Video Games and Learning: Immersion?

Life’s been hectic. Just saying. I should start all my blog posts this way. It’s inevitably true.


Video games and learning! I’m learning about video games and learning! I’m learning about video games and learning about video games and learning about video games and learning– this could take a while. It’s like a toddler not knowing how many A’s are in the word ‘banana.’


So, since I’m always short on time and I’m always passionate about video games, today’s going to be giving you a distillation of the magic of video games as a learning tool. Mostly these first couple of weeks have been about video games as they ARE. We haven’t gotten too much into the construction of lessons based on video games and such, but my cup of tea is exactly this: examining why games are such good teaching tools ALREADY, without any coercion from teachers to guide it into a lesson plan.

It’s about immersion. Duh. It’s in the title.

What do I mean? Well, the meaning is two-fold: the first half is the immersive experience of the game itself. Games present us with two kinds of problems: well-defined problems and ill-defined problems. The well-defined problems are essentially “what am I fighting/solving/traversing at this moment?” questions. Is there a ninja in your path? Well-defined problem that handy decapitation will solve! Is there a large platform that is just out of your reach? Use your handy whip/jump-boots/pogo-stick/magic-tiki-mask-of-levitation to get across. Is there a bunch of blocks in your path? PUSH THEM, YOU ZELDA-PLAYING NOOB!! You get it. The goal is clearly within sight even if it’s not within reach. A lot of games do this very well and do it throughout the course of the game: Super Metroid is my favorite example, as it shows you rooms that you cannot traverse or even access with your current equipment.

Next come the less-well-defined problems that the well-defined ones are nested inside: the questing, the chains of events. I think of this as the extremely long item chain in Ocarina of Time that begins with a cuckoo and ends with a giant sword. You maybe never reached the end. In the beginning, you maybe experimented and got through a couple steps of the cycle, but the end was never in sight. You could see the progression, but problem you were solving (and its solution) weren’t clear. In more free-style games like the Sims, Skyrim or Terraria (NEW EXPANSION PACK GUYS HELLO STOP THE PRESSES), the goals are particularly ill-defined: is success monetary? How about property? Popularity? Combat prowess? There are individual steps you can take to achieve each of these goals, but the game doesn’t present you with a problem that “needs solving.”

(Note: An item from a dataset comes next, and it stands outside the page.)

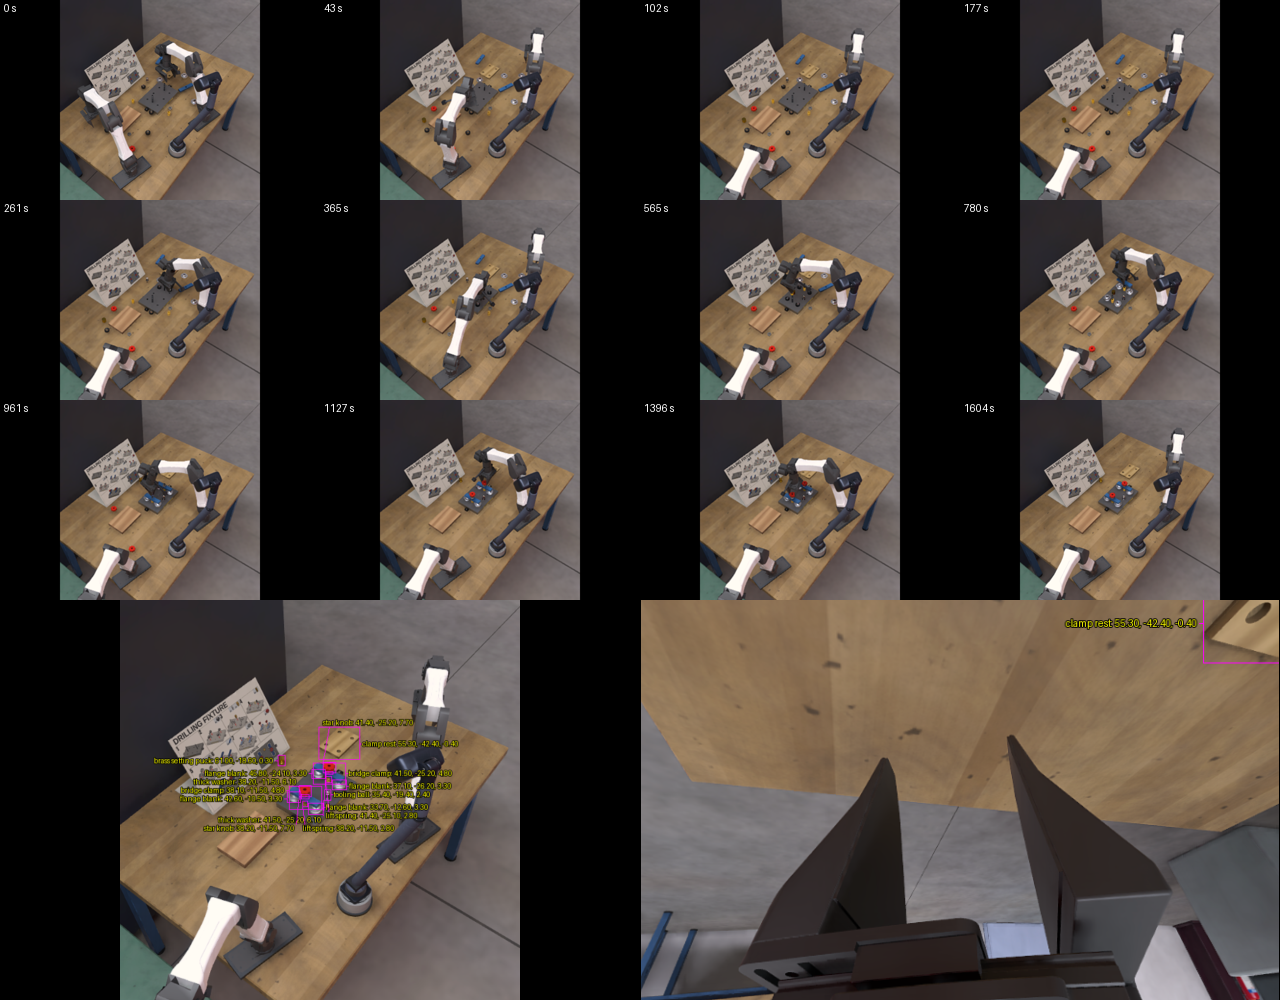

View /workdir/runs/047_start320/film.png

The immersive experience in a controlled environment gives the gamedevs equal ability to teach you how to solve problems the game presents, and the ability to teach you to think for yourself in solving these problems. Thinking in a straight path solves many puzzles and problems. Decapitation, block-pushing and rope-swinging will get you to your next destination. But these complex problems and conflicts give a much broader spectrum of solutions a place in the realm of possibility and promote lateral thinking. Fighting a battle in Final Fantasy has a clear goal. The preparation for that battle is a lateral thinking masterpiece. Gear, magic, healing items, positions, even strategies for individual characters are all important “thinking” battles.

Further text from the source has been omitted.